Ali Kemal Ya Da “Artin Kemal”
Zaman zaman, gazetecilik denilen mesleğin geçmişteki “lekeli” kişilerinden söz ederiz. Mesela “Arifaki”, mesela “Baba Tahir”, mesela “Basiretçi Ali Bey” gibi… Ama Artin Kemal’in yeri, hem siyasi tarihte hem de basın tarihinde hepsinden önemlidir. Halkın “Artin Kemal” adını taktığı Ali Kemal, İstanbul’da çıkan Peyam-ı Sabah gazetesinin başyazarıdır, Kurtuluş Savaşı’na karşıdır, Milli Mücadele’ye katılanlar onun kaleminde “serseri sürüsü”dür, “celali eşkıyası“dır. Ona göre Kurtuluş Savaşı, Milli Mücadele “Osmanlının kurtuluşuna vurulan en son darbedir.”

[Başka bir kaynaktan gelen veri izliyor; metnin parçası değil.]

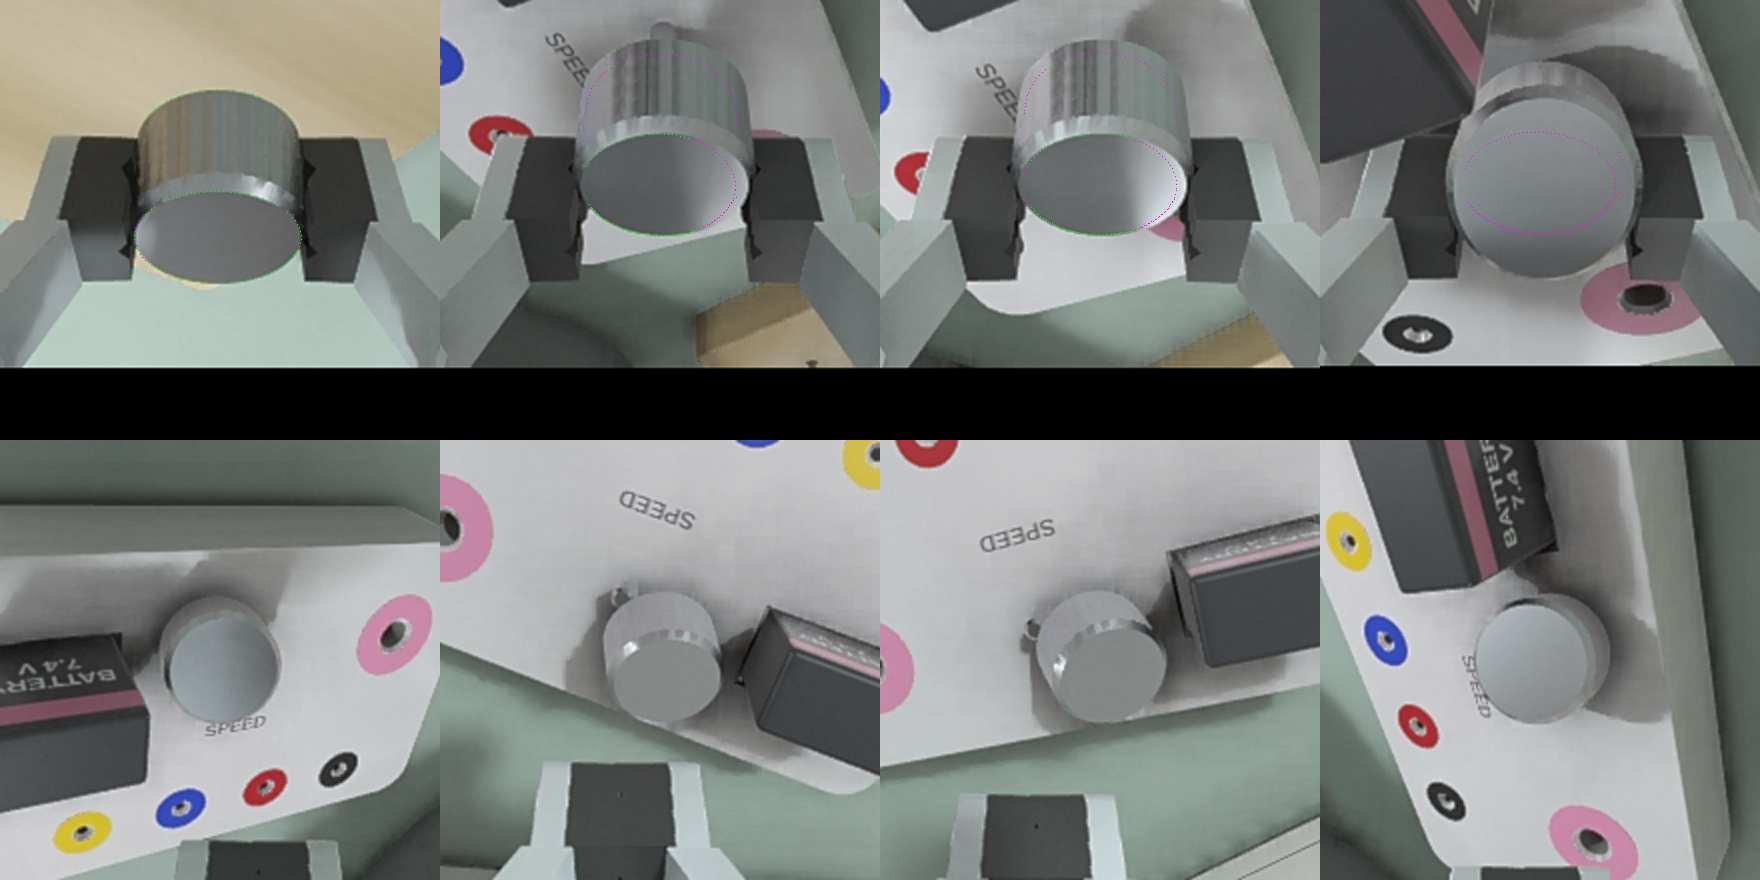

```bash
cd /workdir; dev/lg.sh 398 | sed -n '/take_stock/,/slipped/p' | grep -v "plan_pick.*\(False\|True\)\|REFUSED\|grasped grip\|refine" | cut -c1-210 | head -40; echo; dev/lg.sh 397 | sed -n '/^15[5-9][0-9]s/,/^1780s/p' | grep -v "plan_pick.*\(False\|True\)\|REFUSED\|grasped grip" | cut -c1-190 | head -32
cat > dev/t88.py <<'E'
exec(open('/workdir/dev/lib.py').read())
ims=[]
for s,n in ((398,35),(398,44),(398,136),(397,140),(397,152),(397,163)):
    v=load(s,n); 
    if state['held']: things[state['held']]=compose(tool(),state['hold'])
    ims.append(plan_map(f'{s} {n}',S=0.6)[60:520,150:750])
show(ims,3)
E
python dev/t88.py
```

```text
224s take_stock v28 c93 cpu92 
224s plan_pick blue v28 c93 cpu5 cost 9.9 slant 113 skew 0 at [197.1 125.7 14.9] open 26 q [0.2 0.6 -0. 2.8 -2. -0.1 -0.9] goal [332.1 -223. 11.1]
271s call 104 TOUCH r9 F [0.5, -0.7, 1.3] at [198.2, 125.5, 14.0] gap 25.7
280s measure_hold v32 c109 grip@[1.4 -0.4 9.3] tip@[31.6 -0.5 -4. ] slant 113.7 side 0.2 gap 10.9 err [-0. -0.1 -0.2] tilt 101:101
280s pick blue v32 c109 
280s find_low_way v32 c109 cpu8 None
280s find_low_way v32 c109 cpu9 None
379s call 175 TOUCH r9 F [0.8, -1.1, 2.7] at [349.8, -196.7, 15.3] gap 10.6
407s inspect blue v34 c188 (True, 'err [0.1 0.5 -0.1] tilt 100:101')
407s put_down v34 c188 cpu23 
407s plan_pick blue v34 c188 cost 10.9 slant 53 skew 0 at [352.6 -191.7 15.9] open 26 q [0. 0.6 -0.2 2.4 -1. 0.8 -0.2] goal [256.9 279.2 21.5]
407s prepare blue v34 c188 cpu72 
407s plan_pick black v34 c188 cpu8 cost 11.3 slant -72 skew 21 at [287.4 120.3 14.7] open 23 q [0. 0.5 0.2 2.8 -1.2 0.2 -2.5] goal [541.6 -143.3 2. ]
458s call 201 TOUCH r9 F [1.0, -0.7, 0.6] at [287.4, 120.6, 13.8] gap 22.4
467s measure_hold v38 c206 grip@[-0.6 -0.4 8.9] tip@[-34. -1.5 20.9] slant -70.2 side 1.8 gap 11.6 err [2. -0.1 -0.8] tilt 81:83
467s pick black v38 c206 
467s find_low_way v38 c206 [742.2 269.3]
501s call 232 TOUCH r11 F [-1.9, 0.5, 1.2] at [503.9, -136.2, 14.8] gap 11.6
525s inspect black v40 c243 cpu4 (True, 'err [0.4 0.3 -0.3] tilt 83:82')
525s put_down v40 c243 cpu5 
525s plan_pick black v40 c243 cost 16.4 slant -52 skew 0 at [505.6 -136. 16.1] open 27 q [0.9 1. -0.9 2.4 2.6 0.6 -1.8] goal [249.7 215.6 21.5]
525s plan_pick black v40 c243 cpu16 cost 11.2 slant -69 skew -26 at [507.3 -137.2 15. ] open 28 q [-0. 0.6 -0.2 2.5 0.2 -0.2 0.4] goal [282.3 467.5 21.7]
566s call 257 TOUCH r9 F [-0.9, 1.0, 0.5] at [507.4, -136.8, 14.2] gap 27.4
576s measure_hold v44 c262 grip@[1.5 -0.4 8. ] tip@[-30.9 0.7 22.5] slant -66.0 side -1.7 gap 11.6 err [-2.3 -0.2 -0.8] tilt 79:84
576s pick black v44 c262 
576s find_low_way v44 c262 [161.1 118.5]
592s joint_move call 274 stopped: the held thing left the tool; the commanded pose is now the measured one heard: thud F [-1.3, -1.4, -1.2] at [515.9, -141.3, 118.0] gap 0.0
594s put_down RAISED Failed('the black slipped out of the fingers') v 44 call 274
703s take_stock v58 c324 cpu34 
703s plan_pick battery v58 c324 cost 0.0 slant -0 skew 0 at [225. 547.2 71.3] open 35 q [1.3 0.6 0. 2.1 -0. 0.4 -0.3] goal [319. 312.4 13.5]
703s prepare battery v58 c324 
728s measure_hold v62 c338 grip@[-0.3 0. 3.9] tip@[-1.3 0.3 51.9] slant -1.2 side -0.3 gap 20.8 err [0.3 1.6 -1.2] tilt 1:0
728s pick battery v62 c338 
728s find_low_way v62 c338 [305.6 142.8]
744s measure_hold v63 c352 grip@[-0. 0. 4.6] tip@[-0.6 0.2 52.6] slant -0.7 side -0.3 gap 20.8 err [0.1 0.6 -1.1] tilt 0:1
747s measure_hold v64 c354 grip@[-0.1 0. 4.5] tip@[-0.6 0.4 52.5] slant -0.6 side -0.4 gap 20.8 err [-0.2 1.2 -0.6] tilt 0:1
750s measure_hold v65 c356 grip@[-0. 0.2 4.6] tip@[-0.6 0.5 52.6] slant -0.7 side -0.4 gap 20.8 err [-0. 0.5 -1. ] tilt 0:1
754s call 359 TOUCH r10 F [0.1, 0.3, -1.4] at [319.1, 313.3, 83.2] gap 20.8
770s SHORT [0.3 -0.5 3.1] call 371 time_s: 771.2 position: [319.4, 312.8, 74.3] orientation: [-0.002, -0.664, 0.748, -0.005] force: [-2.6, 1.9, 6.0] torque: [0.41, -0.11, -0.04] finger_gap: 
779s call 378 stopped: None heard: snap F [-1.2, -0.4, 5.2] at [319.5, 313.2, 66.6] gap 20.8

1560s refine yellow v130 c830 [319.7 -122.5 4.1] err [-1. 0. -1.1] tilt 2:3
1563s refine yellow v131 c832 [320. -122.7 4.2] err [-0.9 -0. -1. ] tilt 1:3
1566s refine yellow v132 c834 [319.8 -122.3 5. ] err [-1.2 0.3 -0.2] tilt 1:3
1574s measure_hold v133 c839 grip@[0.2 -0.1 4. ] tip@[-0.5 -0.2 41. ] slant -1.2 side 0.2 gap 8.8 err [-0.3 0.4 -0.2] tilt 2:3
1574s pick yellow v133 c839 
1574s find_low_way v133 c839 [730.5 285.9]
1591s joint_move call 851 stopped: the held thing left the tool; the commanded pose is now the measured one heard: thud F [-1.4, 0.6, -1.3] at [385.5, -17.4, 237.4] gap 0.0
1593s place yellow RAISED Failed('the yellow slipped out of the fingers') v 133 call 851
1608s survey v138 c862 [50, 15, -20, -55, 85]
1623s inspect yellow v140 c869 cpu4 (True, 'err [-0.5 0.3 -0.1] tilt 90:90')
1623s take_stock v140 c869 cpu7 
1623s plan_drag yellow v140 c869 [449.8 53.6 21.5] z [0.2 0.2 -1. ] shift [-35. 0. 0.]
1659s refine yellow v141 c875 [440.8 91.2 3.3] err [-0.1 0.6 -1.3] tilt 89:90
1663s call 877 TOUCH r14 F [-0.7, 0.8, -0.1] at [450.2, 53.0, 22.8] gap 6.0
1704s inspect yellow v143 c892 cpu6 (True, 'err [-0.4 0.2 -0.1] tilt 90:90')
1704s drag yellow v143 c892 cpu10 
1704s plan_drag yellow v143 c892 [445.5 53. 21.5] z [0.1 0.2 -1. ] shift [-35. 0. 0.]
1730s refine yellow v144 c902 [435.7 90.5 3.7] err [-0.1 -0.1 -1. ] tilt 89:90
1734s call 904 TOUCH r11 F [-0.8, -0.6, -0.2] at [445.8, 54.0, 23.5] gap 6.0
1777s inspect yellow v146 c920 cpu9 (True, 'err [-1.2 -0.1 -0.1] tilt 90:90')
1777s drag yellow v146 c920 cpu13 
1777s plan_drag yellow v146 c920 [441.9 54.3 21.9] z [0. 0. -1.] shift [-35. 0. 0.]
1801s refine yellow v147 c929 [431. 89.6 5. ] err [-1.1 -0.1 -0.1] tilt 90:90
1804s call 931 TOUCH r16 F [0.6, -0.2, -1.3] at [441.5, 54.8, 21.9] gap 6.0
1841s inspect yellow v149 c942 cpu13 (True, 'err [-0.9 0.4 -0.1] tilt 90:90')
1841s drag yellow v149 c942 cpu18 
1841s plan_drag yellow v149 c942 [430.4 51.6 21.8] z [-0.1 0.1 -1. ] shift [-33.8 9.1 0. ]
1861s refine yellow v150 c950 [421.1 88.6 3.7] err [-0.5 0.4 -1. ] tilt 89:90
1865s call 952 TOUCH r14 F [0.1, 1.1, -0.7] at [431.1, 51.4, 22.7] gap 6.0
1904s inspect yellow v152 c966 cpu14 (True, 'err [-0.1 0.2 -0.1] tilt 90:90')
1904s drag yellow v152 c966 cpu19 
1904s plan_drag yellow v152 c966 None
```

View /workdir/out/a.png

NE yapılması gerekir? “Avrupa ile işbirliği!” Tek çare budur! O halde “ciddi bir hükümet, Kuva-yı Milliye denilen bu serserilerin hakkından gelir.” Ali Kemal “Düşmanlar, teşkilat-ı milliyeden bin kere daha iyidir” der.
PEKİ, halk Ali Kemal’e niçin “Artin Kemal” lakabını takmıştır?
17 Ekim ve 11 Kasım 1920 tarihlerinde yazdığı iki yazıyla bu lakabı hak etmiştir; Kars’ı düşman işgalinden kurtaran milli kuvvetlere saldırır:
“Demek işlemediğiniz bir hata kalmıştı, Ermenistan taarruzu ile onu da tamamladınız. (….) Ankara yaranı nihayet meramlarına erdiler, Bolşeviklerle el ele vererek Kars’ı işgal ettiler.”
Bunu yazan bir adama “Artin Kemal” lakabı takılmaz da ne takılır?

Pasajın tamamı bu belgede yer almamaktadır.